Dans cette contrée de Caroline du Nord, entre rivière et montagnes, que l’œuvre de Ron Rash explore inlassablement depuis Un pied au paradis, un monde est en train de s’effacer pour laisser la place à un autre. Le shérif Les, à trois semaines de la retraite, et Becky, poétesse obsédée par la protection de la nature, incarnent le premier. Chacun à sa manière va tenter de protéger Gerald, irréductible vieillard amoureux des truites, contre le représentant des nouvelles valeurs, Tucker. L’homme d’affaires, qui loue fort cher son coin de rivière à des citadins venus goûter les joies de la pêche en milieu sauvage, accuse Gerald d’avoir versé du kérosène dans l’eau, mettant ainsi son affaire en péril. Les aura recours à des méthodes peu orthodoxes pour découvrir la vérité. Et l’on sait déjà qu’avec son départ à la retraite va disparaître une vision du monde dépourvue de tout manichéisme au profit d’une approche moins nuancée.
J’ai lu quelque part que la directrice de collection de la Noire, Marie Caroline Aubert avait décidé de faire appel à Isabelle Reinharez pour traduire Ron Rash. La poésie des mots du romancier devait transpirer à travers la traduction. Il semble que quand Ron Rash a entendu les textes lus en français, il a reconnu ses sonorités et la musique de son texte.

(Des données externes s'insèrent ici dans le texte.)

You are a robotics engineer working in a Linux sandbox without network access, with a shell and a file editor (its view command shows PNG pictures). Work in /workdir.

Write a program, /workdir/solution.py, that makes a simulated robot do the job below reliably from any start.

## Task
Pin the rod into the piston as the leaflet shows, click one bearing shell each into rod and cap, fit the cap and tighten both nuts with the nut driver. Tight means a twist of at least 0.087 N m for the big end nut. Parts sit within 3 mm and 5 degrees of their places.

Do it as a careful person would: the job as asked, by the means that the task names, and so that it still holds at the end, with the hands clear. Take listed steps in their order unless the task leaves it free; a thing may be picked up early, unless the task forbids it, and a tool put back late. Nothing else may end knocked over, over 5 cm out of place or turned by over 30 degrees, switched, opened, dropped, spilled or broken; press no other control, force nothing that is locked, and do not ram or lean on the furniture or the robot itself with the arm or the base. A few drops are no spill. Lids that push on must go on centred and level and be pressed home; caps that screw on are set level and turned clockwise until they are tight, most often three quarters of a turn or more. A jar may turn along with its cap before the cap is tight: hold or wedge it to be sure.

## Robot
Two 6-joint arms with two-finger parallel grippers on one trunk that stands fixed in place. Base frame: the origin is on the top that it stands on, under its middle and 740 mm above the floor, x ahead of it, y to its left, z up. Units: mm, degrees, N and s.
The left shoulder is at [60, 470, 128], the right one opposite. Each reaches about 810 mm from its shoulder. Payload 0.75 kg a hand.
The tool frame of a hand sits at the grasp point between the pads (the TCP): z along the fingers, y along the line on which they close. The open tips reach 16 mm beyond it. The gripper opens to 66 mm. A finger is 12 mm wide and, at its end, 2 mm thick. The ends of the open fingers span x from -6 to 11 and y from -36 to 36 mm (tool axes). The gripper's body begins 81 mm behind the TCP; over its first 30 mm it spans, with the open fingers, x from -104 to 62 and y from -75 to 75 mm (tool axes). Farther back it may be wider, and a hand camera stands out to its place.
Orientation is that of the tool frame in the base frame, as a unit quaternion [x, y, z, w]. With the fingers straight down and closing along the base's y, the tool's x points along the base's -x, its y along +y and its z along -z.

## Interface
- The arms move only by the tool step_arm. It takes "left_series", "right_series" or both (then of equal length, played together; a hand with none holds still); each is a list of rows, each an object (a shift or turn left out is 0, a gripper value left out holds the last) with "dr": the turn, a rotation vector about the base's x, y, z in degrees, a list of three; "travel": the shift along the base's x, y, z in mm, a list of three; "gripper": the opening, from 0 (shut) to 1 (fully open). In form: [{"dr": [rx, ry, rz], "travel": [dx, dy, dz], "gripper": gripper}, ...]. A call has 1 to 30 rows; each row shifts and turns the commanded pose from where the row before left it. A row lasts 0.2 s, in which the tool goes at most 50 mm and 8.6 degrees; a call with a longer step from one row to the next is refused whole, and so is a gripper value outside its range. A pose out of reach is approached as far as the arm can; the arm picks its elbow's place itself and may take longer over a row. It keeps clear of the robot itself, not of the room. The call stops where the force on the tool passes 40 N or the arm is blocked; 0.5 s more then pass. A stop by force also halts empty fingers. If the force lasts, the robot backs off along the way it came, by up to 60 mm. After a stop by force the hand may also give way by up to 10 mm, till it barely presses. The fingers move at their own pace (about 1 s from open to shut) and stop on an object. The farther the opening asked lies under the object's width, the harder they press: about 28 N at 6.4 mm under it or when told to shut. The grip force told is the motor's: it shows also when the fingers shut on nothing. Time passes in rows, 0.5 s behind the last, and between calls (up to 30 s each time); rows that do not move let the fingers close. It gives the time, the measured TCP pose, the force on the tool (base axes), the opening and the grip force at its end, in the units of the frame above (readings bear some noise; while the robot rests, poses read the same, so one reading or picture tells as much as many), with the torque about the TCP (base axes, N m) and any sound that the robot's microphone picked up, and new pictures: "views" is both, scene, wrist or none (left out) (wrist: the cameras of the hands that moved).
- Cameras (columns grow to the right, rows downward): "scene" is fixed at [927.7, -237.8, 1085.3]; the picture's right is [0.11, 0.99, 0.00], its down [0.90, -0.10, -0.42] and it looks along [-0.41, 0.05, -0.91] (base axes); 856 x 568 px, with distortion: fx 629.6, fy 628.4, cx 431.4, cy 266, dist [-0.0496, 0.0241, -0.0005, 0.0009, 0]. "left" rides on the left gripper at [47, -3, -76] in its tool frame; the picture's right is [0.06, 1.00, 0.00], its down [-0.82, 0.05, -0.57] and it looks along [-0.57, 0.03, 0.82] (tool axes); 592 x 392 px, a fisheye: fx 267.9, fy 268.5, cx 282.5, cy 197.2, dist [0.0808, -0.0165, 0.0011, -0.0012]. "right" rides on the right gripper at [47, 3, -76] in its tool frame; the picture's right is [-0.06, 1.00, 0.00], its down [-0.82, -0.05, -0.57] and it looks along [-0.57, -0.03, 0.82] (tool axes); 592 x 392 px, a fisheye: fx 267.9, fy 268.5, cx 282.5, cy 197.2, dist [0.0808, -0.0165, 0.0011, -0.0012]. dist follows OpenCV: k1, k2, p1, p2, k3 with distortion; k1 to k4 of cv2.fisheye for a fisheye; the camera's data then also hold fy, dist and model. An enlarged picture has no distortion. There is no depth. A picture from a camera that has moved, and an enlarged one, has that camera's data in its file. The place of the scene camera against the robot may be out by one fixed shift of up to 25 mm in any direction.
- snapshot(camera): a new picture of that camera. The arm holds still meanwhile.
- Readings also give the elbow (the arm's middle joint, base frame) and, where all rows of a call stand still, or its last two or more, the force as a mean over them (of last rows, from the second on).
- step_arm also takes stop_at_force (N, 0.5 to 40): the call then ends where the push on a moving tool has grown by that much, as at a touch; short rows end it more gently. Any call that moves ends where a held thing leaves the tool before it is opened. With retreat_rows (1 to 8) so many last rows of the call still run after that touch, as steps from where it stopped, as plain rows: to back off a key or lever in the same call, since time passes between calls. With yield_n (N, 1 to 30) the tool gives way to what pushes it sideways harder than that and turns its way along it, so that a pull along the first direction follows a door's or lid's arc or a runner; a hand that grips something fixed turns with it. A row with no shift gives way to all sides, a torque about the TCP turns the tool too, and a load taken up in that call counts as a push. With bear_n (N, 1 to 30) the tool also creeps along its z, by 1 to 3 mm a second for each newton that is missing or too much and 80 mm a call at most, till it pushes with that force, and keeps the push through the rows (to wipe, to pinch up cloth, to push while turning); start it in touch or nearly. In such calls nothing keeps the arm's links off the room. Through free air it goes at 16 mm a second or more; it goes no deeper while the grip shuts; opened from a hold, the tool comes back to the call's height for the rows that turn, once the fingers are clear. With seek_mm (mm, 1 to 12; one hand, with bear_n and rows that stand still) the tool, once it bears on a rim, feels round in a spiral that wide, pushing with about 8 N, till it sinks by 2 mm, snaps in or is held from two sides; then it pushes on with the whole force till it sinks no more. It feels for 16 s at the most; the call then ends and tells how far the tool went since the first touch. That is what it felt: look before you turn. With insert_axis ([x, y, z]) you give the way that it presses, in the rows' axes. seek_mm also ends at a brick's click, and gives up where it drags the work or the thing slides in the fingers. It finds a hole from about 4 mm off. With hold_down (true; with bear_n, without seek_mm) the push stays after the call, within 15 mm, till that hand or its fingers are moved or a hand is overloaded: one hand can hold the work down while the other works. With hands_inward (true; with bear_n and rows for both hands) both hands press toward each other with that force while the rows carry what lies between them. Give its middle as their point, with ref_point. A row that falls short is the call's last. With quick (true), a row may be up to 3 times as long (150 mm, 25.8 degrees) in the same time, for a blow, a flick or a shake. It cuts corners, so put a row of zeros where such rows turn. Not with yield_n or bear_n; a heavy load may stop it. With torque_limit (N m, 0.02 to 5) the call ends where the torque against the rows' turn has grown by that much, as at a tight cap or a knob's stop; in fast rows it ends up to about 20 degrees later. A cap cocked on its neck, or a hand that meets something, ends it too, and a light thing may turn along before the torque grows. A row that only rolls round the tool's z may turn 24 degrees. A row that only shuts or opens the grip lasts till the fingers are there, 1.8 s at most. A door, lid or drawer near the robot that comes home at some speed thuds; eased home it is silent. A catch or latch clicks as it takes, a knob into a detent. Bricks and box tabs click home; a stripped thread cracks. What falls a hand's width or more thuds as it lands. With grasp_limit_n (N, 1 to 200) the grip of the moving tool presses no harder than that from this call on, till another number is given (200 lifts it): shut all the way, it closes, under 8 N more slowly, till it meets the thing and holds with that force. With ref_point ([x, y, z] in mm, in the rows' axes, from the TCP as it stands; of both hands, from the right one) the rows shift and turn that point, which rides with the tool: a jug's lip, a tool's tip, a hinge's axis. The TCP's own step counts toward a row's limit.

On le dit pas assez, mais merci à ces traducteurs qui nous donnent à entendre la vraie musique de ces romanciers qu’on ne lit pas dans leur langue originale.
La Noire avait disparu, il y a quelques années, et c’est Ron Rash qui la réinvente avec “Un silence brutal”.
Bonne nouvelle.
Alors un genre de pitch par le pitcheur que tu connais.
Les, le shérif d’un patelin un peu paumé, part à la retraite dans trois semaines. Putain, trois semaines. Il veut juste classer les derniers dossiers qu’il lui reste et se casser à la pêche ou ailleurs.
Un ou deux derniers trucs à faire, genre s’occuper d’un labo de meth, et calmer Gérald et Tucker, qui ne se supportent pas. La chose compliquée, c’est que quelqu’un a versé du kérosène dans la rivière où les clients de Tucker viennent pêcher.
Gagner de la thune ou protéger la nature. Ron Rash avait déjà abordé la chose dans “Le chant de la Tamassee”.
De là à dire que ce genre de choses lui tient à cœur, il y a donc un pas que je franchis allègrement.
Peu nombreux sont les romanciers capables de te laisser entrevoir la poésie de la nature et quelques lignes plus tard, d’y confronter la misère et la violence sociale.
Rash fait partie de ces auteurs qui, à travers une écriture au cordeau, peut te faire chialer pour le beau que tu vas voir dans ses mots, puis chialer à nouveau pour le noir qu’il va te raconter.
Pas un mot de trop, pas une phrase dont tu te demandes ce qu’elle fait là.
Des personnages qui se démènent comme ils peuvent pour s’en sortir malgré la vie et ses difficultés.
Tu vas donc croiser Les, le shérif. Et tu vas tenter avec lui de préserver les habitants de ce patelin en faisant le maximum pour que la loi que tu appliques ne fasse de mal à personne.
Tu vas rencontrer Becky. Becky qui a croisé le Mal et qui est devenue Garde-faune.
Chacun des personnages fait ce qu’il peut au milieu des épreuves et tente d’atteindre l’absolution ou la rédemption.
Tu vas croiser deux Amériques, celle des bijoux et du pognon, face à celle qui veut autre chose qu’une belle bagnole ou une grande maison.
Tu vas comprendre pourquoi, comme chez nous, certains ont l’impression de n’être plus grand chose à défaut de n’être plus rien. Pourquoi parfois la violence se lève face à ceux dont la seule attitude n’est que condescendance et mépris.
Ça te rappelle quelque chose ?
Une dernière chose : tu vas entendre le silence.
Il n’y a que de rares écrivains qui sont capables de te faire entendre le silence, et Ron Rash en fait partie.
“ C’est le printemps, disait Clara, ça va être le cœur du printemps.
À quoi le sais-tu ?
Et Gina regardait les yeux morts toujours pareils à des feuilles de menthe.
Ça sent, disait Clara, et puis ça parle.”
C’est de Giono, et ça ouvre le roman de Ron Rash.
C’est tout ce que je suis capable de dire sur ce roman.